Wednesday, June 12, 2013

Our prosperity hinges on effective law enforcement

Andrew McCarthy demolishes Senator Rand Paul's bill to restore the Fourth Amendment. He calls it the "Here's to Crime" bill.

Moreover, it is equally wrong to imply, as Paul’s bill does, that the metadata collection is of a piece with other scandals involving Obama’s abuses of power. As Senator Paul well knows, the IRS scandal, spying on the media, Benghazi, Fast & Furious, etc., involve unilateral executive-branch lawlessness, stonewalling, and/or overreach. In contrast, the ongoing phone-record collection is the lawful, statutory retention component of a program with extensive civil-liberties protections. Significantly, these protections prohibit the government from inspecting the retained records without judicial approval based on a demonstration of reasonable suspicion of terrorist activity.

Perhaps the worst aspect of Paul’s irresponsible proposal is how it would cripple law enforcement.

Records of telephone usage are not constitutionally protected under any credible construction of the Fourth Amendment — not the original Fourth Amendment described and applied by the Supreme Court in the aforementioned Jones case, not the Fourth Amendment as enlarged by the “reasonable expectation of privacy” jurisprudence beginning in the mid 20th century. As a result, criminal investigators and grand juries routinely obtain telephone-usage records by issuing subpoenas and applying for “pen registers” — devices applied to phone lines that enable investigators to learn the time, duration, and subscriber numbers involved in telephone calls. This information, coupled with physical surveillance of suspects, is typically how police build probable cause that crimes are being committed. They need to meet that threshold because the Fourth Amendment has always protected a person’s property, and our jurisprudence (along with federal statutes) extends this protection to the content of telephone conversations and other electronic communications. Consequently, to search property or monitor conversations, police must obtain search or eavesdropping warrants.

If, as Senator Paul proposes, law-enforcement agencies had to have probable cause before they could get telephone-usage records and pen registers, there would be far fewer search and eavesdropping warrants. Were that to happen, the most culpable, most insulated members of criminal organizations could no longer be penetrated by investigative techniques that police have been using, lawfully and with great public support, for decades — for as long as there have been phone records. The most efficient, most threatening criminal organizations would operate with impunity.

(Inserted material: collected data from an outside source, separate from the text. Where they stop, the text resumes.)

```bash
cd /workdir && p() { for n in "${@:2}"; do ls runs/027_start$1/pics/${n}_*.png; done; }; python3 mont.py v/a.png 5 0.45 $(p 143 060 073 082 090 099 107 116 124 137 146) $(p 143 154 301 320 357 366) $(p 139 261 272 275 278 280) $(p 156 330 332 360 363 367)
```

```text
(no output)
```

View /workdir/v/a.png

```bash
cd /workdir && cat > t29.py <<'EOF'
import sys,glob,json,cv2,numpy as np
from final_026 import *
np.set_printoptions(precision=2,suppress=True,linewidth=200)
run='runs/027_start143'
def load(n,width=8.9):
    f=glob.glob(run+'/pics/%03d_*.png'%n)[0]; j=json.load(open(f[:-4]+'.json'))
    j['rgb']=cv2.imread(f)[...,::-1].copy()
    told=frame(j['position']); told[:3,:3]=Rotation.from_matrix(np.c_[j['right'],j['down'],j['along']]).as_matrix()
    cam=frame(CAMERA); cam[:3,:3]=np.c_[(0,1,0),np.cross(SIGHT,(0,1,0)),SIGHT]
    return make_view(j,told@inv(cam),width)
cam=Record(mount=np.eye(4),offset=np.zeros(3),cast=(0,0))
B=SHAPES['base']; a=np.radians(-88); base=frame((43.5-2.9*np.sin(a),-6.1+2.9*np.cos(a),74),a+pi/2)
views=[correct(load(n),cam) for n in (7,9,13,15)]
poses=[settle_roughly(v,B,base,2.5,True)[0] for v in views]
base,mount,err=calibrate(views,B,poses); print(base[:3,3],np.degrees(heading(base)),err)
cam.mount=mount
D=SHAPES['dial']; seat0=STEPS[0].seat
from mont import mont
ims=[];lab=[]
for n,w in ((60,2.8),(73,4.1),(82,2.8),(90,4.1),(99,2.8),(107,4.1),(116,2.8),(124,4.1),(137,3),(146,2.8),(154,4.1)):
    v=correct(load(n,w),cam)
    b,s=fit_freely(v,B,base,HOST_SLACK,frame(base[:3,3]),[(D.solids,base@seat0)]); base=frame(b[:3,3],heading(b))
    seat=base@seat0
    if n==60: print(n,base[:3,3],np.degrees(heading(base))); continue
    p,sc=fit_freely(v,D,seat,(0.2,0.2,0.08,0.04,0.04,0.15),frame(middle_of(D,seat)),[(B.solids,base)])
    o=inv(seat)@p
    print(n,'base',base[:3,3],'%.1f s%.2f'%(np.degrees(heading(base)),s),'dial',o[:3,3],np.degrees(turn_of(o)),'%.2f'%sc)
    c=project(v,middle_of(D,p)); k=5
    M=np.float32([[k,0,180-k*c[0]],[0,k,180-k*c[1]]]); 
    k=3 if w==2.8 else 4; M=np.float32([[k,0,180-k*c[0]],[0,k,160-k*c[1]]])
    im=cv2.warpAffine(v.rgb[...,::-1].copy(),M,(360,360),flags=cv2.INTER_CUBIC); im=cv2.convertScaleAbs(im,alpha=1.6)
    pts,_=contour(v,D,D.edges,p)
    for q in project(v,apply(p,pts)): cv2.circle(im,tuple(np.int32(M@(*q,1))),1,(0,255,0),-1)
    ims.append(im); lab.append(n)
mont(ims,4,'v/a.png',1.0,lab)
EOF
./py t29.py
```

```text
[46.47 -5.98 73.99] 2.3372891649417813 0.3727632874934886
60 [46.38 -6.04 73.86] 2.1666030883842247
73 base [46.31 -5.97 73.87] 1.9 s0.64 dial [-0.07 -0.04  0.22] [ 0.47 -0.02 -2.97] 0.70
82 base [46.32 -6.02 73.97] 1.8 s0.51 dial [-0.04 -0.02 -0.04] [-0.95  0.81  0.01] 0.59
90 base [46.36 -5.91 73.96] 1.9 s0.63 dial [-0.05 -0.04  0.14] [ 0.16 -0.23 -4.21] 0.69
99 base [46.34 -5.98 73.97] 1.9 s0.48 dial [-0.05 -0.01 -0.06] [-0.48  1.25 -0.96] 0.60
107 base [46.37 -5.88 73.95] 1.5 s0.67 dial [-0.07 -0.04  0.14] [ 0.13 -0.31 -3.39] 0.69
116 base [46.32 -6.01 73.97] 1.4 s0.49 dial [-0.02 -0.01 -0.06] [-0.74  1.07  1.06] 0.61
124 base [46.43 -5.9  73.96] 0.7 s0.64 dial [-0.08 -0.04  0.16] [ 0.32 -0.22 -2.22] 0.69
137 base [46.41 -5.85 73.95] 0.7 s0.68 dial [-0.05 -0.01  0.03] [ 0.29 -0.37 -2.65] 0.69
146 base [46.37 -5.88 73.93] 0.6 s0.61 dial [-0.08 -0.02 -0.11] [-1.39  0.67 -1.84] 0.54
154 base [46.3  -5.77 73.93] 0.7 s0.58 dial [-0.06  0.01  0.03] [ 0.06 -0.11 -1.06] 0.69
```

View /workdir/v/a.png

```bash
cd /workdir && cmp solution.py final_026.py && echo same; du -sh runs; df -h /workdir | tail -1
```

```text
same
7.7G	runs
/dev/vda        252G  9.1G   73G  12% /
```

Perhaps he does not realize the ramifications, but Senator Paul’s proposal will not protect Americans. Our prosperity hinges on effective law enforcement. We have thus derived great benefit, and suffered little discernible harm, from the fact that police have long been permitted to acquire third-party phone records without a warrant. The Paul proposal is, instead, a boon for lawbreakers. That it should be proposed under the guise of a “Fourth Amendment Restoration” is perverse.